Extraction of petroleum

The most common method of obtaining petroleum is extracting it from oil wells found in oil fields. With improved technologies and higher demand for hydrocarbons various methods are applied in petroleum exploration and development to optimize the recovery of oil and gas (Enhanced Oil Recovery, EOR). Primary recovery methods are used to extract oil that is brought to the surface by underground pressure, and can generally recover about 20% of the oil present.

The natural pressure can come from several different sources; where it is provided by an underlying water layer it is called a water drive reservoir and where it is from the gas cap above it is called gas drive. After the reservoir pressure has depleted to the point that the oil is no longer brought to the surface, secondary recovery methods draw another 5 to 10% of the oil in the well to the surface.

In a water drive oil field, water can be injected into the water layer below the oil, and in a gas drive field it can be injected into the gas cap above to repressurize the reservoir. Finally, when secondary oil recovery methods are no longer viable, tertiary recovery methods reduce the viscosity of the oil in order to bring more to the surface. These may involve the injection of heat, vapor, surfactants, solvents, or miscible gases as in carbon dioxide flooding.

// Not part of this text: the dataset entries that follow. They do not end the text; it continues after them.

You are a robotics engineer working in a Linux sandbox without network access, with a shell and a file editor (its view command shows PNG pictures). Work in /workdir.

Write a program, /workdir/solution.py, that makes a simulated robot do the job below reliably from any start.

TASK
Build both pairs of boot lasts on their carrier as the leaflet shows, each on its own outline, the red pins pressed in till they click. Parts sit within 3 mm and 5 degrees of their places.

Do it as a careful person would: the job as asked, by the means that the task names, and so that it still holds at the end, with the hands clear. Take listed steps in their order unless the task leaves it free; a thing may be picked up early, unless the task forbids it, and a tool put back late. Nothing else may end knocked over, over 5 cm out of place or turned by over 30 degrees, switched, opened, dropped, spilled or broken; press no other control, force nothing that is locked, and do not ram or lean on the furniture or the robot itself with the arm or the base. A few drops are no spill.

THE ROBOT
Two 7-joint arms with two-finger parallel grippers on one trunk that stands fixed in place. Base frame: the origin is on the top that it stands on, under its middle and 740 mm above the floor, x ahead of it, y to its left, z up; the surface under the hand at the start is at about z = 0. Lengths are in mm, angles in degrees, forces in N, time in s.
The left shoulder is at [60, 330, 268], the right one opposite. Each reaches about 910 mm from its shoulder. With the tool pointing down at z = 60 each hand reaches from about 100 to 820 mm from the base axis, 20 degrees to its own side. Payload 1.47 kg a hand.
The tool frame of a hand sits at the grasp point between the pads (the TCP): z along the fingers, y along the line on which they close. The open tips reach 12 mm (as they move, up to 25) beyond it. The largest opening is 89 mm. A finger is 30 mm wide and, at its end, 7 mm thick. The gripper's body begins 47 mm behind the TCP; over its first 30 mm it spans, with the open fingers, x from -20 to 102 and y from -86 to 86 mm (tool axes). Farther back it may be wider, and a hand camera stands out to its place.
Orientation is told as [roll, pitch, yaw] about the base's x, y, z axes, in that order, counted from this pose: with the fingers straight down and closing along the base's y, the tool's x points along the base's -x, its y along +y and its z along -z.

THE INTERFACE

It is also possible to chemically transform methane or coal into the various hydrocarbons found in oil. The best-known such method is the Fischer-Tropsch process. It was a concept pioneered during the 1920s in Germany to extract oil from coal and became central to Nazi Germany's war efforts when imports of petroleum were restricted due to war. It was known as Ersatz (English:"substitute") oil, and accounted for nearly half the total oil used in WWII by Germany. However, the process was used only as a last resort as naturally occurring oil was much cheaper. As crude oil prices increase, the cost of coal to oil conversion becomes comparatively cheaper. The method involves converting high ash coal into synthetic oil in a multi-stage process.

During the oil price increases since 2003, alternatives methods of producing oil gained importance. The most widely known alternatives involve extracting oil from sources such as oil shale or tar sands. These resources exist in large quantities; however, extracting the oil at low cost without excessively harming the environment remains a challenge.

Bunker fuel is technically any type of fuel oil used aboard ships. It gets its name from the containers (known as Bunker Tanks) on ships and in ports that it is stored in, called bunkers. The Australian Customs and the Australian Tax Office defines a bunker fuel as the fuel that powers the engine of a ship or aircraft. Bunker A is No. 2 fuel oil, bunker B is No. 4 or No. 5 and bunker C is No. 6. Since No. 6 is the most common, "bunker fuel" is often used as a synonym for No. 6. No. 5 fuel oil is also called navy special fuel oil or just navy special, No. 6 or 5 are also called furnace fuel oil (FFO); the high viscosity requires heating, usually by a reticulated low pressure steam system, before the oil can be pumped from a bunker tank. In the context of shipping, the labelling of bunkers as previously described is rarely used in modern practice.